Penderita sirosis hati harus meringankan beban kerja hati. Aktivitas sehari-hari disesuaikan dengan kondisi tubuh. Pemberian obat-obatan (hepatotoksik) harus dilakukan dengan sangat hati-hati. Penderita harus melakukan diet seimbang, cukup kalori, dan mencegah konstipasi. Pada keadaan tertentu, misalnya, asites perlu diet rendah protein dan rendah garam. Terapi ditujukan mengurangi progresi penyakit, menghindarkan bahan-bahan yang bisa menambah kerusakan hati, pencegahan dan penanganan komplikasi. Bilamana tidak ada koma hepatik diberikan diet yang mengandung protein 1 gr/KgBB dan kalori sebanyak 2000-3000 kkal/hari atau 3540 kcal/kgBB/hari dengan protein berkisar antara 1,2-1,6 g/kgBB bergantung pada derajat malnutrisi dan kondisi lain yang dialami pasien. Dalam preskripsi diet pasien sirosis hati, tidak ada pembatasan asupan karbohidrat walaupun pasien mengalami resistensi insulin (Tsiaousi, et.al., 2008). Pada pasien yang mengalami liver injury pada kasus yang akut dan kronik sering ditemukan balans nitrogen negative. Oleh karena itu, sering ditemukan adanya pemecahan protein oleh otot karena

sintesis protein atau pemecahan protein yang dilakukan oleh hati telah menurun fungsinya. Dalam memberikan treatment mengenai protein, yang perlu diperhatikan adalah menghindarkan pasien sirosis dari kejadian malnutrisi serta menghindarkan pasien dari encephalopathy hepar. Untuk itu, selain mengatur protein yang diberikan, asupan karbohidrat dan lemak juga perlu diperhatikan untuk mencegah terjadinya pemecahan yang mengakibatkan malnutrisi. Pada pasien sirosis, rasio asam amino rantai cabang (BCAA) misalnya isoleusin, leusin, dan valine) terhadap asam amino aromatic misalnya fenilalanin, triptofan, dan tirosin sering ditemukan abnormal terutama pada pasien yang mengalami malnutrisi. Menjaga resiko kedua macam asam amino ini dapat menghindarkan pasien dengan sirosis terhadap kejadan ensefalopathy hepatic (Lieber, 1999).
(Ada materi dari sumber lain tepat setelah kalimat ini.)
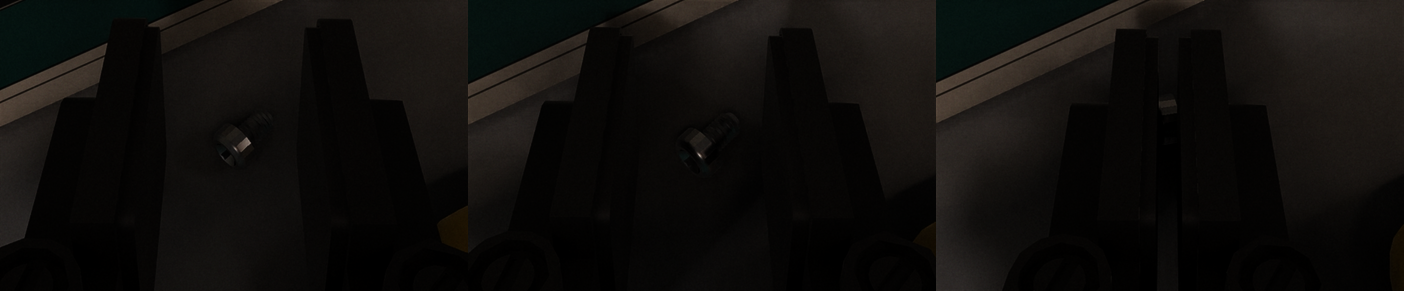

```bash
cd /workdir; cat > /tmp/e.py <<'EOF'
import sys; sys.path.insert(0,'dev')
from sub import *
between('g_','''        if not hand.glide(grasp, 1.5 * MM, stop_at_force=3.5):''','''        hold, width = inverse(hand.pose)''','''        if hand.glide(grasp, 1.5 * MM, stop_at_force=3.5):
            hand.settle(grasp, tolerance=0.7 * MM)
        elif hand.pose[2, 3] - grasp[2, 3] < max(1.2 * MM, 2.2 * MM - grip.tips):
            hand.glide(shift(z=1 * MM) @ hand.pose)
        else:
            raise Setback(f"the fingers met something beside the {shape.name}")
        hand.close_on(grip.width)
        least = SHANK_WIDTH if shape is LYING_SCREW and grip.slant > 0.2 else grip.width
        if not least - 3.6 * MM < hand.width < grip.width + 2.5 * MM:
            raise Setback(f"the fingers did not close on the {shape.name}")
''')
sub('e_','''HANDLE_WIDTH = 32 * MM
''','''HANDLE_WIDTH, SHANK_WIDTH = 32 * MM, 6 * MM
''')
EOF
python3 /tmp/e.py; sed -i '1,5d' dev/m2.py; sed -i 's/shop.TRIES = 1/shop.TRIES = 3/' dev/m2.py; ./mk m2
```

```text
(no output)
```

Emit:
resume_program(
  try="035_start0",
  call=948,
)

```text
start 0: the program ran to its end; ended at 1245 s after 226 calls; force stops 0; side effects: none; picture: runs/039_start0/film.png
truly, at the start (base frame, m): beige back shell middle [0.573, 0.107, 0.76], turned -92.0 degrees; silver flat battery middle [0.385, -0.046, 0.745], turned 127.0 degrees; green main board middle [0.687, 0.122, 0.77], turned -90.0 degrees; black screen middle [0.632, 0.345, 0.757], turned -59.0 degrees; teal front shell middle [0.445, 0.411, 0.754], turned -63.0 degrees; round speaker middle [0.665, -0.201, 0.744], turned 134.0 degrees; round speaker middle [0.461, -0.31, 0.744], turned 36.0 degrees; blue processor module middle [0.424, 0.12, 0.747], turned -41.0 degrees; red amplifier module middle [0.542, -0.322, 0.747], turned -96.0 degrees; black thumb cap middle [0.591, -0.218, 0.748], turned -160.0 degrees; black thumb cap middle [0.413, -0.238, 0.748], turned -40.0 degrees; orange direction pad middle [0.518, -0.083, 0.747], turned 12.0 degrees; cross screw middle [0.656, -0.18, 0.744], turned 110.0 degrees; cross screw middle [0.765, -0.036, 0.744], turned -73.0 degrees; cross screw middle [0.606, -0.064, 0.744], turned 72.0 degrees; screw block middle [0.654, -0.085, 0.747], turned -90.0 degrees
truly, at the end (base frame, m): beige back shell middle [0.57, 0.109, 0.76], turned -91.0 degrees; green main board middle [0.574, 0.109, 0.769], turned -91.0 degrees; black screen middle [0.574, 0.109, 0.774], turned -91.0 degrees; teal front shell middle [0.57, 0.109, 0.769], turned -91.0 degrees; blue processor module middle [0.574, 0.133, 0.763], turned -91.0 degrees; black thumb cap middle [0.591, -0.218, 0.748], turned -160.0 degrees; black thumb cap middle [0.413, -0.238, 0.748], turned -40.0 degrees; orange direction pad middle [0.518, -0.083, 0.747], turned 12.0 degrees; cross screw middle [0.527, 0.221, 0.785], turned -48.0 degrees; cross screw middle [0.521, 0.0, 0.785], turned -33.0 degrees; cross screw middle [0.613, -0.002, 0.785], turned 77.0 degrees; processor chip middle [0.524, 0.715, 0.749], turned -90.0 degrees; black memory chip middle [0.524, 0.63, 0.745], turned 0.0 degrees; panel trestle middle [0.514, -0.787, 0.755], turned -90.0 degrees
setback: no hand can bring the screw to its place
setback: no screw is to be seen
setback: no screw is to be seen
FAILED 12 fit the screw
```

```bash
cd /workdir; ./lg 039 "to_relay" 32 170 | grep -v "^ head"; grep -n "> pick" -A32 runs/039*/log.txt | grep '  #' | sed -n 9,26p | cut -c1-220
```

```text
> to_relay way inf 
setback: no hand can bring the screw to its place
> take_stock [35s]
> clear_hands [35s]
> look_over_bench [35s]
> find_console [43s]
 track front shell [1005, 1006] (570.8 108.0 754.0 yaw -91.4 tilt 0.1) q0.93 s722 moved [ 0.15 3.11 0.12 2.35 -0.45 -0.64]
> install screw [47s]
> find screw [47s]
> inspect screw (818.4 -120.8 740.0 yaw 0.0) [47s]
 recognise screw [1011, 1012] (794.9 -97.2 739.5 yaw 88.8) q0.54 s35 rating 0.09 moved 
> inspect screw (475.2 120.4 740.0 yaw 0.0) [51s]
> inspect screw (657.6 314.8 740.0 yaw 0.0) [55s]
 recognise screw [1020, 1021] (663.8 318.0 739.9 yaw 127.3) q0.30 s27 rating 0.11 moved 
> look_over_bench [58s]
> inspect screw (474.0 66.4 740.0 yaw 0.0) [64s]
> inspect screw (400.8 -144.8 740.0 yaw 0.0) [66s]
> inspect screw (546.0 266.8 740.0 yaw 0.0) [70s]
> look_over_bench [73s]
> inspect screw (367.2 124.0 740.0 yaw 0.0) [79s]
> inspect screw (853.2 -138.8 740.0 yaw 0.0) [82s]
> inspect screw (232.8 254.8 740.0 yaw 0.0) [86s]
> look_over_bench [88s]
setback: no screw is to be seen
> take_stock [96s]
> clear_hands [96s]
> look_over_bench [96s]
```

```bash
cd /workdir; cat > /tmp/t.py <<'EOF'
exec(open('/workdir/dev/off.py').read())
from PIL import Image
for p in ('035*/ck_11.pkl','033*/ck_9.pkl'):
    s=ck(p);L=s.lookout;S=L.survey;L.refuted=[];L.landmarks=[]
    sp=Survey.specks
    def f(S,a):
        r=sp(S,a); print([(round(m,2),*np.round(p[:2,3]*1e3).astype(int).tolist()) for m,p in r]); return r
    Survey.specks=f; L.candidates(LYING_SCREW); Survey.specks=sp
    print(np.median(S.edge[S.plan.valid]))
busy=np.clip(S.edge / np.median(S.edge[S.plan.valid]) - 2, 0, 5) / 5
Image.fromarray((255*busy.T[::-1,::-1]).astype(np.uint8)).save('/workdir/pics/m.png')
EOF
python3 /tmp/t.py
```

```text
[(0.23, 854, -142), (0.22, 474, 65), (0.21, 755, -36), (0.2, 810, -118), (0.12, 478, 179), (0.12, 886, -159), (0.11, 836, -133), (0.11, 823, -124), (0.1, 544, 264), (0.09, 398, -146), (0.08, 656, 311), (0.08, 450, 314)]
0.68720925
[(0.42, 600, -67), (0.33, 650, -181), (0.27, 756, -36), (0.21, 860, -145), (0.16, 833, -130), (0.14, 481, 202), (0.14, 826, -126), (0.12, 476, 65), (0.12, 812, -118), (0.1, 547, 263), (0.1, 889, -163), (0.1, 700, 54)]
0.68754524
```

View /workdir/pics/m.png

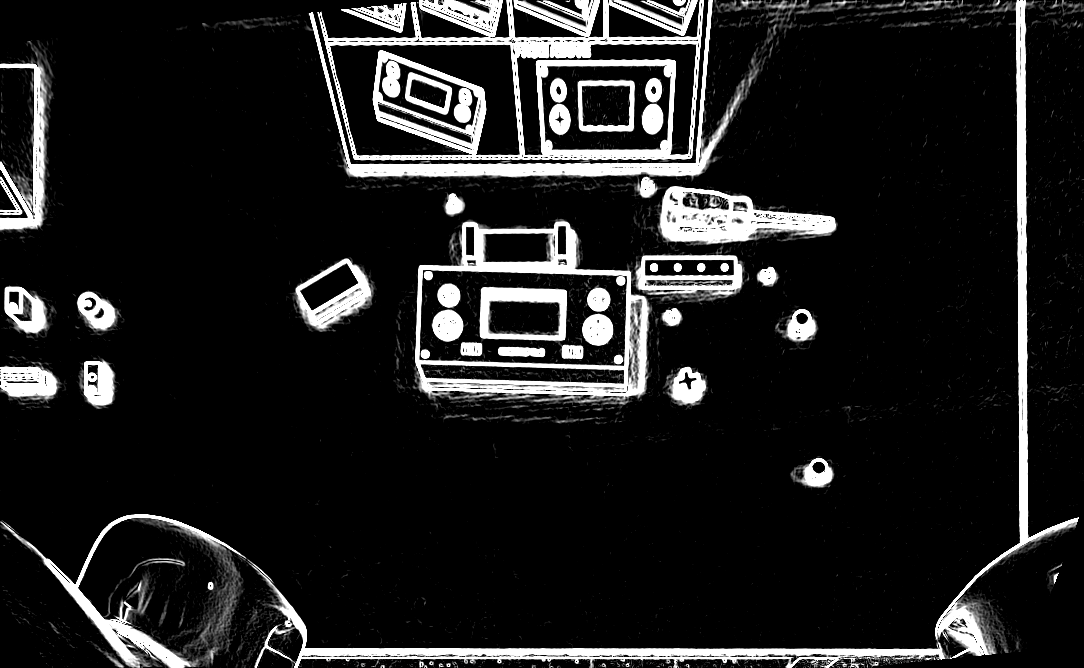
Spontaneous bacterial Peritonitis Bentuk peritonitis yang paling sering ialah Spontaneous bacterial Peritonitis (SBP) dan peritonitis sekunder. SBP terjadi bukan karena infeksi intra abdomen, tetapi biasanya terjadi pada pasien yang asites terjadi kontaminasi hingga kerongga peritoneal sehingga menjadi translokasi bakteri munuju dinding perut atau pembuluh limfe mesenterium, kadang terjadi penyebaran hematogen jika terjadi bakterimia dan akibat penyakit hati yang kronik. Semakin rendah kadar protein cairan asites, semakin tinggi risiko terjadinya peritonitis dan abses. Ini terjadi karena ikatan opsonisasi yang rendah antar molekul komponen asites pathogen yang paling sering menyebabkan infeksi adalah bakteri gram negative E. Coli 40%, Klebsiella pneumoniae 7%, spesies Pseudomonas, Proteus dan gram lainnya 20% dan bakteri gram positif yaitu Streptococcus pnemuminae 15%, jenis Streptococcus lain 15%, dan golongan Staphylococcus 3%, selain itu juga terdapat anaerob dan infeksi campur bakteri. Mekanisme hepatorenal sindrom akibat dari sirosis hati atau penyakit hati akut lain dan bersama-sama dengan hipertensi portal akan mengakibatkan vasodilatasi arteri splanknik. Vasodilatasi ini akan mengakibatkan hipovolemi atau arteri sentral sehingga merangsang aktivasi system rennin angiostensis aldosteron, dan hormone antidiuretik yang secara keseluruhan akan menyebabkan vasokontriksi pembuluh darah ginjal. Di ginjal seharusnya akan terjadi mekanisme kompensasi, namun dengan alasan yang belum jelas justru terjadi ketidakseimbangan mekanisme kompensasi ini, yaitu meningkatnya vasokontriktor disertai penurunan vasodilator.